| name | thinkies-audit-chain-of-thought |
| description | Tag reasoning steps by inference type |
Follow these steps:
1. Extract the reasoning chain
Identify each distinct inferential step from premises to conclusion. Make implicit steps explicit — "A therefore C" often hides "A therefore B, B therefore C."
2. Tag each step by type
- Deductive: conclusion necessarily follows (if premises true, conclusion must be true). E.g. "All users need authentication. This is a user. Therefore this needs authentication."
- Inductive: conclusion generalizes from instances (if premises true, conclusion probably true). E.g. "The last 40 deploys succeeded. Therefore this deploy will probably succeed."
- Abductive: conclusion is the best explanation for observations.
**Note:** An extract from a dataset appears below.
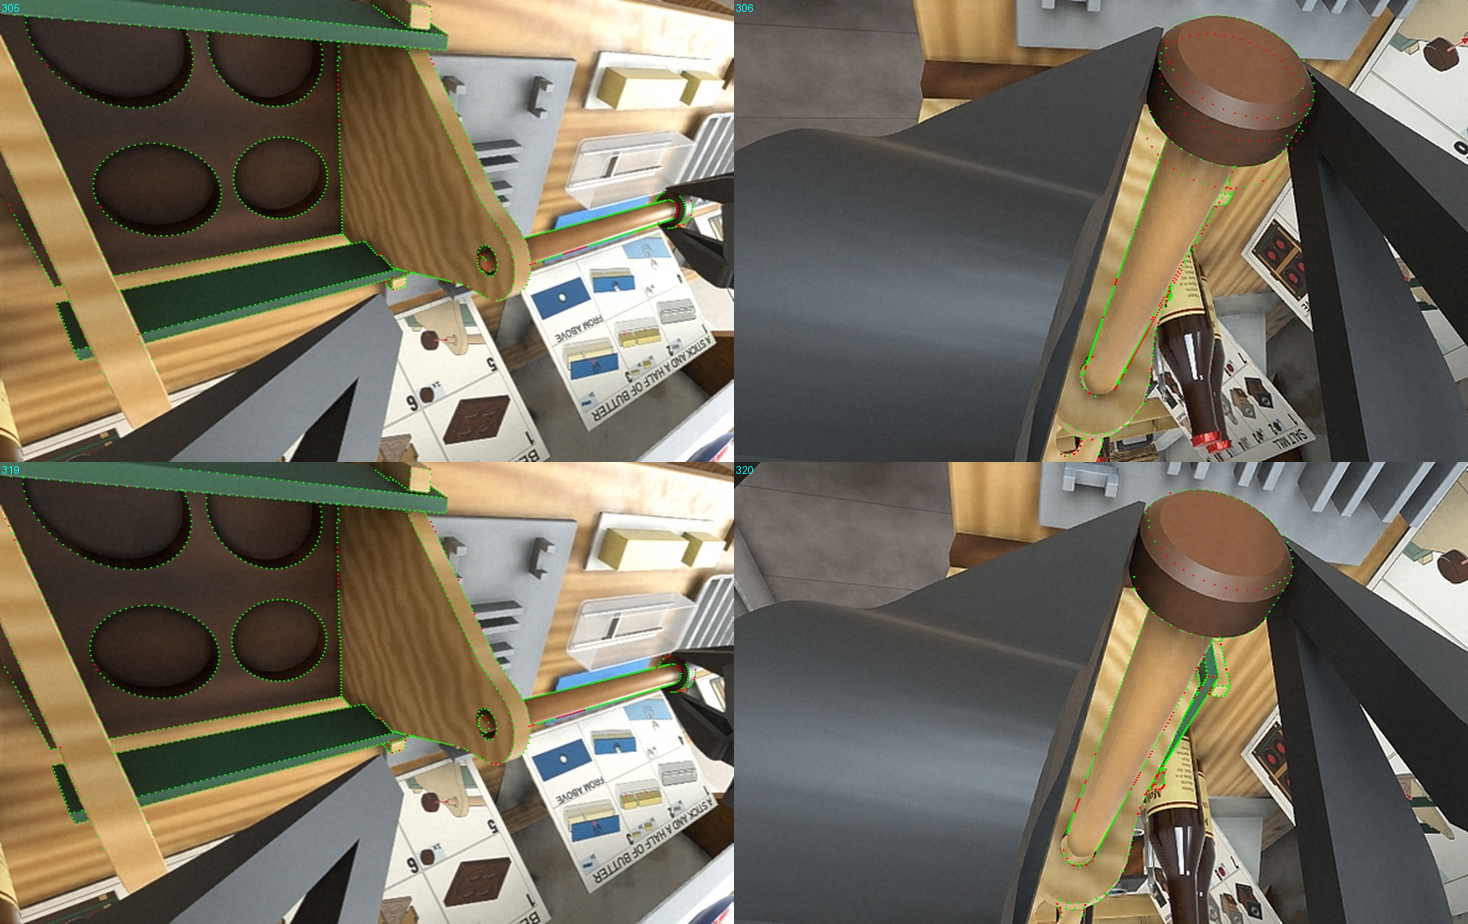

E.g. "Performance degraded after the cache change. Therefore the cache change probably caused it."
3. Assess soundness at each step
- Deductive: are the premises true? Is the form valid?
- Inductive: how many instances? How representative? What counterexamples?
- Abductive: what alternative explanations exist? Which is actually best?
4. Identify the weakest links
Where does the chain depend on probabilistic leaps, unverified assumptions, or competing explanations? These are where the conclusion could fail even if earlier steps hold.
5. Surface the overall structure
How much of the chain is deductive vs inductive vs abductive? A mostly-deductive chain is stronger than one resting on multiple abductive leaps.